The EPS-SG is a partnership programme, which involves the European Space Agency, the German Aerospace Agency and the National Center for Space Studies. The mission is composed of two series of spacecraft, Metop-SG A and B, flying on the same mid-morning orbit, like the current Metop satellites. The orbit height is in the range 823-848 km (dependent on latitudes). There will be three satellites each of Metop-SG A and Metop-SG B. The first two satellites Metop-SG A1 and Metop-SG B1 are planned to be launched in Q2 and Q4 2024 respectively. See here an overview of the planned launch dates.

Consisting of low earth orbiting satellites, Metop-SG will provide high spatial resolution imagery and data. However, they will only cover a smaller observation region and have a longer revisit period compared to geostationary satellites like MTG.

In this case study, we will introduce data from three of the EPS-SG instruments: the METimage radiometer, the Ultraviolet Visible Near-Infrared Shortwave (UVNS) spectrometer and the Infrared Atmospheric Sounding Interferometer - New Generation (IASI-NG). While data from these instruments are not yet available, we will be using proxy data from existing instruments to demonstrate the new capabilities that will arise from these upcoming instruments.

What is proxy data?

Proxy data refers to “data with valid scientific content, to be used in early training on instrument capabilities and application areas, for example in test beds. These are real datasets from relevant existing precursor instruments.” (Source: EUMETSAT)

### EPS-SG METimage¶

The METimage radiometer will provide the capability to produce high resolution natural colour imagery that captures the smoke transport from fire-impacted areas. Figure 1 shows a natural colour composite of the coast of northern California from 11 September 2020, one day after much of the smoke was transported westwards over the Pacific Ocean.

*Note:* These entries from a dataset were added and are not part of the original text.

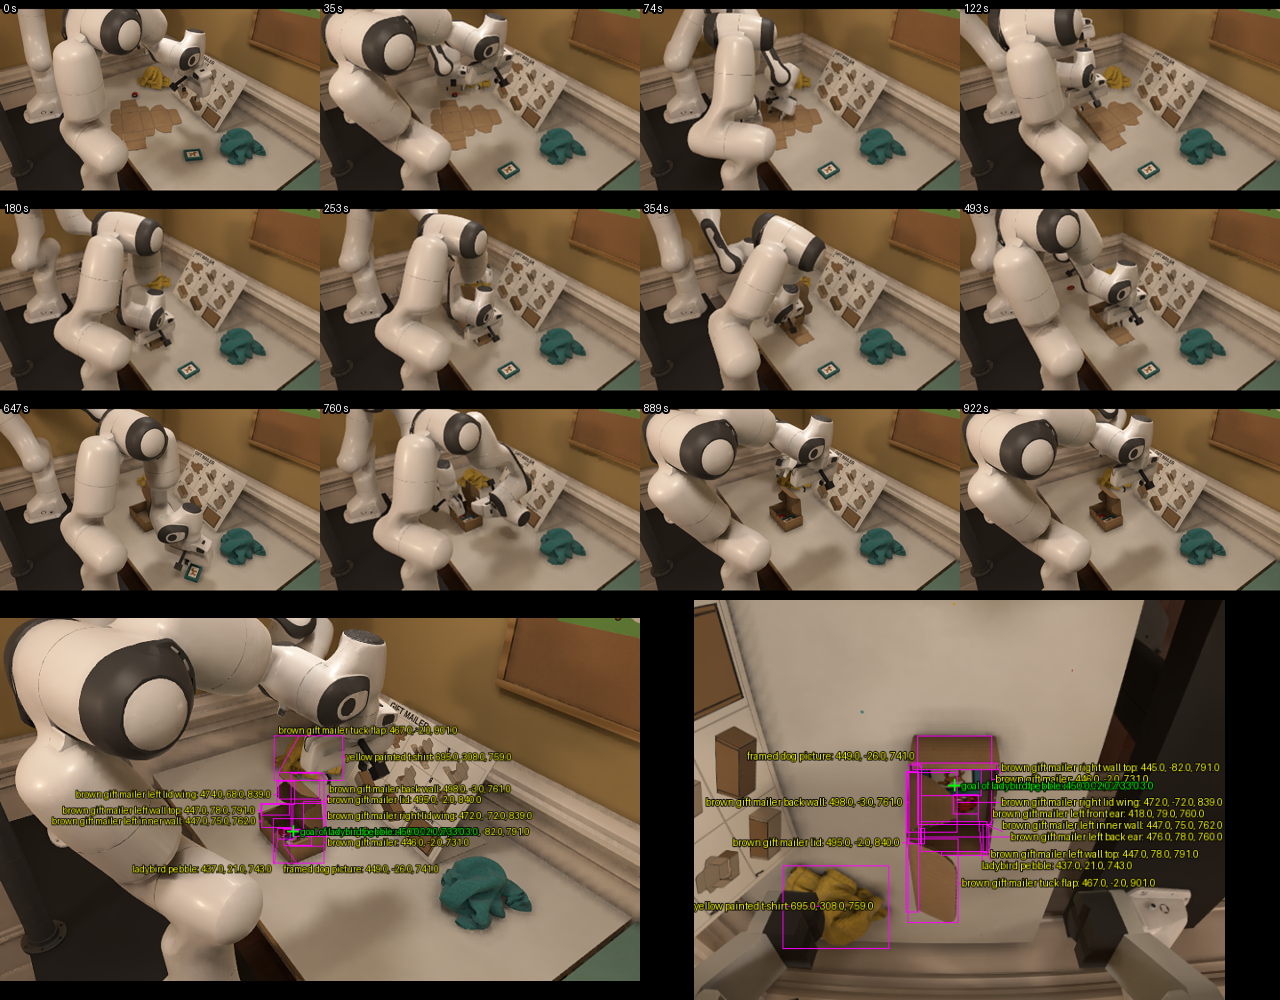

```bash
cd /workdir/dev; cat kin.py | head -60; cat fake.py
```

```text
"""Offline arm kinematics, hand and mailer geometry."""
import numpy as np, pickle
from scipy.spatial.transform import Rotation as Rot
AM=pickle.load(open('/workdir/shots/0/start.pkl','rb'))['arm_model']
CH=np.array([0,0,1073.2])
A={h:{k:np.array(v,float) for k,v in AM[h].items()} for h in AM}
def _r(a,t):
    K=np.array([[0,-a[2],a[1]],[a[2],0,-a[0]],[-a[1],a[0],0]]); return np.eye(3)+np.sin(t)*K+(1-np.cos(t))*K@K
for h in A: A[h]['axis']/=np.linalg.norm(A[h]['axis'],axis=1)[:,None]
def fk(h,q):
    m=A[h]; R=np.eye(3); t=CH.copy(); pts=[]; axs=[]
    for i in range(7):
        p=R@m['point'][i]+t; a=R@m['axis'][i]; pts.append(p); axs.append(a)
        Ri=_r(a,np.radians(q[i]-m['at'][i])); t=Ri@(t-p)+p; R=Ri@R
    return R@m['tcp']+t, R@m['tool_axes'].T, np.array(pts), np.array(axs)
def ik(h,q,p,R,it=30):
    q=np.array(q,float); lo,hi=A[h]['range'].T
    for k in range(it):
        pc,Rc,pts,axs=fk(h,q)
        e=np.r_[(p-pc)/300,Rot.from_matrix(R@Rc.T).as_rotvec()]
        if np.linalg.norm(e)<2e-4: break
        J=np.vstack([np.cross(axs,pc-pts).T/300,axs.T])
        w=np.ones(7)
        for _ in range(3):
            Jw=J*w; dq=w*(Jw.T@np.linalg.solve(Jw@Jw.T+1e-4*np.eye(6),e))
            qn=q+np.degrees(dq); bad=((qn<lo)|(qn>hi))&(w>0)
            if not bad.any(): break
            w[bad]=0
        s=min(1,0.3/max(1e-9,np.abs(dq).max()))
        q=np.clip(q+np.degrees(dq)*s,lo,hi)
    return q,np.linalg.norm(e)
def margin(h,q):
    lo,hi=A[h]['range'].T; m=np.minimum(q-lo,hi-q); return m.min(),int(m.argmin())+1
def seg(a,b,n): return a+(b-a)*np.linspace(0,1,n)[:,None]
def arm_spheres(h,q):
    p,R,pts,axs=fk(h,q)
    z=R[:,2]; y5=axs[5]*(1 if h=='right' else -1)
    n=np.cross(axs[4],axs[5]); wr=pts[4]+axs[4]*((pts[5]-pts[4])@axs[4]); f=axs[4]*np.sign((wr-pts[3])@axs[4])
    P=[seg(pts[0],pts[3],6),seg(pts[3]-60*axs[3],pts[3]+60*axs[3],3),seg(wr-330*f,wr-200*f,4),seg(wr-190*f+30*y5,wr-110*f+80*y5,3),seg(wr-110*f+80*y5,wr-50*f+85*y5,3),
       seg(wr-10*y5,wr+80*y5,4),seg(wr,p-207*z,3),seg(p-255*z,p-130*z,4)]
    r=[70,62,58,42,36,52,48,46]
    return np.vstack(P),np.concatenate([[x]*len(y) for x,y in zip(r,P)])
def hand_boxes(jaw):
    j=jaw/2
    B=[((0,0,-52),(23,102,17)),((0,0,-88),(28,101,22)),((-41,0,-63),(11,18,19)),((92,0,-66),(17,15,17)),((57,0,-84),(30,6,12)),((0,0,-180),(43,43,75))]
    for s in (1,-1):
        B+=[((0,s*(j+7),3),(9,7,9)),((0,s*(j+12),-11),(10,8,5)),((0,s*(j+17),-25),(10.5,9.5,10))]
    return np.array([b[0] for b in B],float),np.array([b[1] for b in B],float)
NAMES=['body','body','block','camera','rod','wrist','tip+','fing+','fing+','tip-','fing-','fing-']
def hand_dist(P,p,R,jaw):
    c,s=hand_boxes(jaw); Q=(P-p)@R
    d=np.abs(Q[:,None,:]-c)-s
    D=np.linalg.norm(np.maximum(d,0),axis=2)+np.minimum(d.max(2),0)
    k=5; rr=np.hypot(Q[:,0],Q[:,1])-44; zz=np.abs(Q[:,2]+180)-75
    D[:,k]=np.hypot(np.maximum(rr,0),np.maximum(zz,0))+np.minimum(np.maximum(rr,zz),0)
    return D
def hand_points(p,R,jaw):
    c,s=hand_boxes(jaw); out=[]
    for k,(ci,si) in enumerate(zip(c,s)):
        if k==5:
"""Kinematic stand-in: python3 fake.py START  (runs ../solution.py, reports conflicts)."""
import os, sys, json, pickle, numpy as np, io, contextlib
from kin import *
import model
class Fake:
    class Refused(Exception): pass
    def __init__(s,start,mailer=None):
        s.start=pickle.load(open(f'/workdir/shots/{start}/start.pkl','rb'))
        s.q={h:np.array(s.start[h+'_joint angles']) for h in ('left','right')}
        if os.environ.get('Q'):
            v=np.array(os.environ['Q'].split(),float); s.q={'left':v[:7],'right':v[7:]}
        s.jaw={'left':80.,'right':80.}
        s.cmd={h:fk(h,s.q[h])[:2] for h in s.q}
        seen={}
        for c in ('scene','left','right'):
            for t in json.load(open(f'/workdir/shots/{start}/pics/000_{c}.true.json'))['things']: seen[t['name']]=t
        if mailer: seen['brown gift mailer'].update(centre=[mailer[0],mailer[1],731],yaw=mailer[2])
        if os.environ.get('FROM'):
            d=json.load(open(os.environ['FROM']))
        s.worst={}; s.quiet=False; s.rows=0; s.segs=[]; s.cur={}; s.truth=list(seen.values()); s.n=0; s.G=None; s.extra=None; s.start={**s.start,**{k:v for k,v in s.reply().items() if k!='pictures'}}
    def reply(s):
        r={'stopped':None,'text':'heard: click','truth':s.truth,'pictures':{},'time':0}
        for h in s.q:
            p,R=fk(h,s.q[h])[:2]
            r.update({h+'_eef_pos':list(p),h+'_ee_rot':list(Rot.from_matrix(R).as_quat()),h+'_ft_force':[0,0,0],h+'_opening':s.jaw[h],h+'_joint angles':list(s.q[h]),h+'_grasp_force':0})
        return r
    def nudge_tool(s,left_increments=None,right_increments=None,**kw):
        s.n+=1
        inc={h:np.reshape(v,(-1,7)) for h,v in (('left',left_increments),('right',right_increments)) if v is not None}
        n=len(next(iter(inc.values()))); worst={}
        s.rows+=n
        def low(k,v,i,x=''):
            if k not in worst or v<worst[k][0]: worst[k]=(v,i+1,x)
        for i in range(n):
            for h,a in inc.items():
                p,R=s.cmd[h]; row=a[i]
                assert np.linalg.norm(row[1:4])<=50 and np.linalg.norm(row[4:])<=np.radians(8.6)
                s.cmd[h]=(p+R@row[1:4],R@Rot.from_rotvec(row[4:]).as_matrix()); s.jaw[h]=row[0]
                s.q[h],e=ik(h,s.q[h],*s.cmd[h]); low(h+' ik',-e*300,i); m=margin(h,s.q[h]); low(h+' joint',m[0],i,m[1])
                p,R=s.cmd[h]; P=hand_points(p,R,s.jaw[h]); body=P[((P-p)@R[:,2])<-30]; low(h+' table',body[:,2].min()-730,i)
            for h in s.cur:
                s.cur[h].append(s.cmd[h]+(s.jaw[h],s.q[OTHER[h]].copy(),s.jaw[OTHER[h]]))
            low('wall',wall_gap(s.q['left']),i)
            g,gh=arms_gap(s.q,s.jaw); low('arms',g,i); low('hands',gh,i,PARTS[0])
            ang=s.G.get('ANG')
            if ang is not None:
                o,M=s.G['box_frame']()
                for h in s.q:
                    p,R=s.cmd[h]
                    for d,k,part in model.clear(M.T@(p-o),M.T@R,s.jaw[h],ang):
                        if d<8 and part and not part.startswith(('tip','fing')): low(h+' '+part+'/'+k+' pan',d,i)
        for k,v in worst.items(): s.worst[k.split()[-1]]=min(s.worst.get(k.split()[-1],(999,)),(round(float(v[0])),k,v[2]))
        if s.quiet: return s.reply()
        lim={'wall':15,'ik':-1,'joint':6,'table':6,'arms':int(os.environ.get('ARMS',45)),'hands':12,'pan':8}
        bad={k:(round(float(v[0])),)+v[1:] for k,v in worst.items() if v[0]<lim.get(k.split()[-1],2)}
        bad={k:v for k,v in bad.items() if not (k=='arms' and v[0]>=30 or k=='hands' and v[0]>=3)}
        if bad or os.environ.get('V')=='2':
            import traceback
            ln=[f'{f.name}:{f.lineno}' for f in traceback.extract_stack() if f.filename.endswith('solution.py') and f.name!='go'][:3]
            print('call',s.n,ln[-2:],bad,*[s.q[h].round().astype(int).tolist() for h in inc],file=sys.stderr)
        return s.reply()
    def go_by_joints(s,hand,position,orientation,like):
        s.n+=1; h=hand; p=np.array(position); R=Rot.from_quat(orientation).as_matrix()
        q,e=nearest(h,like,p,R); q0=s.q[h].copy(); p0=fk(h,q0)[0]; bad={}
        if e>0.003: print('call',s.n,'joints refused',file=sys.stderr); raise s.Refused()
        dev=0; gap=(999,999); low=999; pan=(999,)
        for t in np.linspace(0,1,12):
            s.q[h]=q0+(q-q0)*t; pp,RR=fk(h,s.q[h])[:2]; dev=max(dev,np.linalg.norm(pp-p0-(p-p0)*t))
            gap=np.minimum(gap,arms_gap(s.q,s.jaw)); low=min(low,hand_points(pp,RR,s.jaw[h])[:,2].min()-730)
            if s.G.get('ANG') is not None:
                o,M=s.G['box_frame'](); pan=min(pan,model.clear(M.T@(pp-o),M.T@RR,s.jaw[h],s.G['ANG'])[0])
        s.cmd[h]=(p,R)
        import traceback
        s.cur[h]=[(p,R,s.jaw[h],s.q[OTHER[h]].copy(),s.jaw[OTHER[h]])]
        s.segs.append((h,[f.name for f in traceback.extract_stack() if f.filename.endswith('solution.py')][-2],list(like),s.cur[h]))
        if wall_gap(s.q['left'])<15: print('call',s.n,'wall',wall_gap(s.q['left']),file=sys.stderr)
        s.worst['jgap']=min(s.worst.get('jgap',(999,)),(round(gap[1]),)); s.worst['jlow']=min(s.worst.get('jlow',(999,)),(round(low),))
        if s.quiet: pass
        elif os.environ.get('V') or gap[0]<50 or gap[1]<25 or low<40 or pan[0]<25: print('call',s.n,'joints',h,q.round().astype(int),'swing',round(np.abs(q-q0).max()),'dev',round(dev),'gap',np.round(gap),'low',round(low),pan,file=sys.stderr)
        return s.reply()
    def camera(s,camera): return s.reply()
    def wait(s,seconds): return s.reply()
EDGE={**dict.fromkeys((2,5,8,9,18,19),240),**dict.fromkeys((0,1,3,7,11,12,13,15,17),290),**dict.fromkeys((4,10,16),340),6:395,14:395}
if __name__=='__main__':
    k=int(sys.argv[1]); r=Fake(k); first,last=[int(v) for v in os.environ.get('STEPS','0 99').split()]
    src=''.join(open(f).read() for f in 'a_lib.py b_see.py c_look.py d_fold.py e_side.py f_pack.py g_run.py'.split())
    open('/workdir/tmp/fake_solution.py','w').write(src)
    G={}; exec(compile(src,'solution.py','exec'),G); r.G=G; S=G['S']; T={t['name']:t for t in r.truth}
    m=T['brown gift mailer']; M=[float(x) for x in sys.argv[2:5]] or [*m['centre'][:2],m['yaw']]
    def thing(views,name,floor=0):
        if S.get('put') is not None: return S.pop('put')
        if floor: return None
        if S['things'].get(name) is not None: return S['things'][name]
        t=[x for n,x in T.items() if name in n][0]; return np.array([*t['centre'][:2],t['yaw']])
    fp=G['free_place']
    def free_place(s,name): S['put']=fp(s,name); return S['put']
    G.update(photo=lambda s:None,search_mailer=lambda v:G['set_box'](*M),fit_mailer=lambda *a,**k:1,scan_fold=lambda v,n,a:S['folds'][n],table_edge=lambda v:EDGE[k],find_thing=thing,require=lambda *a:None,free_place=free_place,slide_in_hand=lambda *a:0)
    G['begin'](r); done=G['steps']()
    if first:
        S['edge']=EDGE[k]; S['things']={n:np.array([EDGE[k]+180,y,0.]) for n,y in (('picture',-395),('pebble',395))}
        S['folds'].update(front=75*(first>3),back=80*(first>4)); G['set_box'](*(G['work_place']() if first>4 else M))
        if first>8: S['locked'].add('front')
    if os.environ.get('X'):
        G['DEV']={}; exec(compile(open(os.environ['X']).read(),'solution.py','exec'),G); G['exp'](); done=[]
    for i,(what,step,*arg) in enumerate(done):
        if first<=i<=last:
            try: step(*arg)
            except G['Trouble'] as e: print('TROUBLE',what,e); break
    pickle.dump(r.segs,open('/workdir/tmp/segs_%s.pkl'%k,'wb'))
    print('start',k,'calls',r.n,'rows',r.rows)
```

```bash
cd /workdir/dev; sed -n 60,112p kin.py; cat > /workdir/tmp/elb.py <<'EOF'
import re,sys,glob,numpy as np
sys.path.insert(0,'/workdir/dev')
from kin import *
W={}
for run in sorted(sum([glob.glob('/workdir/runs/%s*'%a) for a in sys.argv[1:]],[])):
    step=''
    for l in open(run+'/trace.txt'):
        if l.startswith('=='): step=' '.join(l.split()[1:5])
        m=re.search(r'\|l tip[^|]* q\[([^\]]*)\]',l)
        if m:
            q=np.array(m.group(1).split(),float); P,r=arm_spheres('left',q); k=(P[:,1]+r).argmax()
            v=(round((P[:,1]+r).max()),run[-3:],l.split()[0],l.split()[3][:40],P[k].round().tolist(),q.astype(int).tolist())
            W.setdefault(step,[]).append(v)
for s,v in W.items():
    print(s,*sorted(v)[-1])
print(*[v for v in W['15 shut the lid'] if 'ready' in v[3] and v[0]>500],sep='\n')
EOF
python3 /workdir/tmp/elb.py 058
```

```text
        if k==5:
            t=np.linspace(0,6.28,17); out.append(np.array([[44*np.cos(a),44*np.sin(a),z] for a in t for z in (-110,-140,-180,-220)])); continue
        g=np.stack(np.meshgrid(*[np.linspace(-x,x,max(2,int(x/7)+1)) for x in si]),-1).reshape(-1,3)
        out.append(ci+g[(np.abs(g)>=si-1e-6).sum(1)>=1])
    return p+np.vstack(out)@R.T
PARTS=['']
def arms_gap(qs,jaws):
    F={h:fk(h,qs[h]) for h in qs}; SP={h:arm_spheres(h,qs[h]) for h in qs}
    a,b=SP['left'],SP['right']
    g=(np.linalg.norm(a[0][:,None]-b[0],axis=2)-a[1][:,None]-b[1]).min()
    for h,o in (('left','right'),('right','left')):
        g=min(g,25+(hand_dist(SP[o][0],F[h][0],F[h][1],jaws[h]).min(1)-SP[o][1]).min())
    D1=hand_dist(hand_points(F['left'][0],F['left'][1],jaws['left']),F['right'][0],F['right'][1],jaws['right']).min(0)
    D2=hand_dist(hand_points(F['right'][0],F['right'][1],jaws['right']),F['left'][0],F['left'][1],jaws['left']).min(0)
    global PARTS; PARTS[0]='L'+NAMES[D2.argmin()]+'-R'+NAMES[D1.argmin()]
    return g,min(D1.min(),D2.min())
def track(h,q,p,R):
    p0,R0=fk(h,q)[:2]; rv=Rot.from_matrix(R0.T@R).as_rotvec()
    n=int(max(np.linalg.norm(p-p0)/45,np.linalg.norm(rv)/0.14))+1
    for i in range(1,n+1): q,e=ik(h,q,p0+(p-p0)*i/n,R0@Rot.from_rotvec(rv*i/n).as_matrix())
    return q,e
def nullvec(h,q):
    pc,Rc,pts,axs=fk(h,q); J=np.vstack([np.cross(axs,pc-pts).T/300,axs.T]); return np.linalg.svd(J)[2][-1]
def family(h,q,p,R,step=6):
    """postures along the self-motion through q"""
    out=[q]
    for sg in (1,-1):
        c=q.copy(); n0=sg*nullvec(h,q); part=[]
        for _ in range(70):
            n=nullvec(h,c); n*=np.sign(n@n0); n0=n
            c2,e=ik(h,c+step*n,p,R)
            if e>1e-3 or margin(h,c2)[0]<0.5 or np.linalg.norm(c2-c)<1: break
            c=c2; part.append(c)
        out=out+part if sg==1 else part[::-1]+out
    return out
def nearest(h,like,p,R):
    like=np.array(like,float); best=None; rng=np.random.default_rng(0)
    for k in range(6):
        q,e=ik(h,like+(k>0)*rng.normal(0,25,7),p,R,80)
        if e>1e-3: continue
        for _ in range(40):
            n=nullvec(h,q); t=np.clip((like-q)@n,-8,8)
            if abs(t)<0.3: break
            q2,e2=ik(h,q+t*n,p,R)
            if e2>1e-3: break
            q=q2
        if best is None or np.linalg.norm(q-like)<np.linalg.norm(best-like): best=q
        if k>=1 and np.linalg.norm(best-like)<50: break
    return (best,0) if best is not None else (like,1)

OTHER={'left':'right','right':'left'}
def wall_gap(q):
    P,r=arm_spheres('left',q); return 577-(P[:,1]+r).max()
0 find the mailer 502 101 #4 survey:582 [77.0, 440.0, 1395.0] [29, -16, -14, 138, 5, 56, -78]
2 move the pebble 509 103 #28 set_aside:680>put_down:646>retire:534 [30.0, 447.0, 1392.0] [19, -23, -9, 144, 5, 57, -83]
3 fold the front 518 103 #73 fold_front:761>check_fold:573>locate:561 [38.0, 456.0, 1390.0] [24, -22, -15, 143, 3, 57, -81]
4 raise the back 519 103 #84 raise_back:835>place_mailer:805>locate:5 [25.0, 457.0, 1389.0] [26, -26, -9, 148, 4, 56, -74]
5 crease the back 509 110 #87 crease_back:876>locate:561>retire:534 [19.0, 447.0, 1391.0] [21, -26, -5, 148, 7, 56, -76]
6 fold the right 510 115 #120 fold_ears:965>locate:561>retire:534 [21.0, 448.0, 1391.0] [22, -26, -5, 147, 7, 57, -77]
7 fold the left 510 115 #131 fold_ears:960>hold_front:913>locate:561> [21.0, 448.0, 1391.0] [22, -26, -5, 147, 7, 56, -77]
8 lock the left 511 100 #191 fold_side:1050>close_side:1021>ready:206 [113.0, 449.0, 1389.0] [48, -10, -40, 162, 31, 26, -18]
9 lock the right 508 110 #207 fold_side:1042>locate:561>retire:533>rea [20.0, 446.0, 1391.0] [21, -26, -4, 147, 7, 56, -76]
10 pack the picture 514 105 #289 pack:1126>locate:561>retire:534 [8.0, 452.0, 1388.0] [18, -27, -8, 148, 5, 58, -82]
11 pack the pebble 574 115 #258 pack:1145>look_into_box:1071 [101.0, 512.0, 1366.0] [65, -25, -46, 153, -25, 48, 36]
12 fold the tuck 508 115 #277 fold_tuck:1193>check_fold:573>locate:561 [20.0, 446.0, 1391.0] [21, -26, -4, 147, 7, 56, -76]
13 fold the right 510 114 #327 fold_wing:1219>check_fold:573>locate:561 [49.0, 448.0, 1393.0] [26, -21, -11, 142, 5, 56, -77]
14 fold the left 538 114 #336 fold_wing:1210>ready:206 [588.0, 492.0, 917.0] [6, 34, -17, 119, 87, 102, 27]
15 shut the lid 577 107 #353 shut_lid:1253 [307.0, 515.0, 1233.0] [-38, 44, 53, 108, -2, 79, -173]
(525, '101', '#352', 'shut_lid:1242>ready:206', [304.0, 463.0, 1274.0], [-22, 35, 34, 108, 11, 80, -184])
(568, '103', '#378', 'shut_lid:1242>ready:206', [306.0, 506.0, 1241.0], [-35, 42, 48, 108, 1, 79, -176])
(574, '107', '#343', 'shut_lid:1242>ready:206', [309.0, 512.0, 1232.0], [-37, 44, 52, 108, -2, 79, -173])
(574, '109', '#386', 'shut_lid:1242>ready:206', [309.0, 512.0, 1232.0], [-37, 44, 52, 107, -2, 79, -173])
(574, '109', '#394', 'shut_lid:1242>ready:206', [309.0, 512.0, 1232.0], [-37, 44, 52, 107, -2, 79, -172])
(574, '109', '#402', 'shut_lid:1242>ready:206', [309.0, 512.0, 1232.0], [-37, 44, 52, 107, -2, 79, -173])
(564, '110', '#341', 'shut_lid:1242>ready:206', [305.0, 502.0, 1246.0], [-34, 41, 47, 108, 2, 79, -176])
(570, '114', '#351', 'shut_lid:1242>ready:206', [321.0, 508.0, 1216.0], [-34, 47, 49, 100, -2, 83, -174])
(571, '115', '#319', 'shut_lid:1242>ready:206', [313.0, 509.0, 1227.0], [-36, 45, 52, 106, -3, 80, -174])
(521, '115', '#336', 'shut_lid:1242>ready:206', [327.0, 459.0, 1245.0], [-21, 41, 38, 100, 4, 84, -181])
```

The composite captures smoke plumes rising from several locations and being transported westwards off the coast into the Pacific Ocean. The proxy data product used is the MODIS Level 1B Calibrated Radiances (MYD021KM) product. Like METimage, MODIS has a spatial resolution of 500m.

METimage is a multi-spectral (visible and IR) imaging passive radiometer which will provide detailed information on clouds, wind, aerosols and surface properties which are essential for meteorological and climate applications. Compared to its predecessor AVHRR, METimage will have many more channels for the benefit of measuring far more geophysical variables. This combined with on-board radiometric calibration of solar channels and the enhanced spatial sampling (500m compared to 1km at nadir) will provide a breakthrough in several application areas: numerical weather forecast, very short-range forecast and now-casting, oceanography, hydrology, land-surface applications, and climate monitoring.

Figure 1. Natural colour composite of California at 500 m spatial resolution recorded by MODIS on 11 September 2020.
Learn how this natural color RGB composite was made.

### EPS-SG Sentinel-5 UVNS Ultraviolet Aerosol Index¶

Biomass burning due to wildfires can lead to elevated levels of absorbing aerosols in the atmosphere. Metop-SG A will carry the Copernicus Sentinel-5 UVNS spectrometer for measurements of trace gases. Compared to its predecessor, GOME-2, the major breakthrough of Sentinel-5 will be a drastically increased spatial sampling at a sampling distance of 7km, and the extension of measurements into the near and short-wave infrared, providing information about aerosols, as well as methane and carbon monoxide in the planetary boundary layer. The UVNS instrument will also provide Aerosol (UV) Absorption index information as a Level 2 product.

The August Complex fire caused an elevated presence of aerosols in the atmosphere as shown by the elevated levels of the aerosol index (UV) Level 2 product in Figure 2. The proxy data comes from Sentinel-5P, the precursor instrument for Sentinel-5.

Figure 2. Ultraviolet Aerosol Index (UVAI) Level 2 product from Sentinel-5 TROPOMI over US west coast recorded on 11 September 2020.
Learn how this aerosol index plot was made.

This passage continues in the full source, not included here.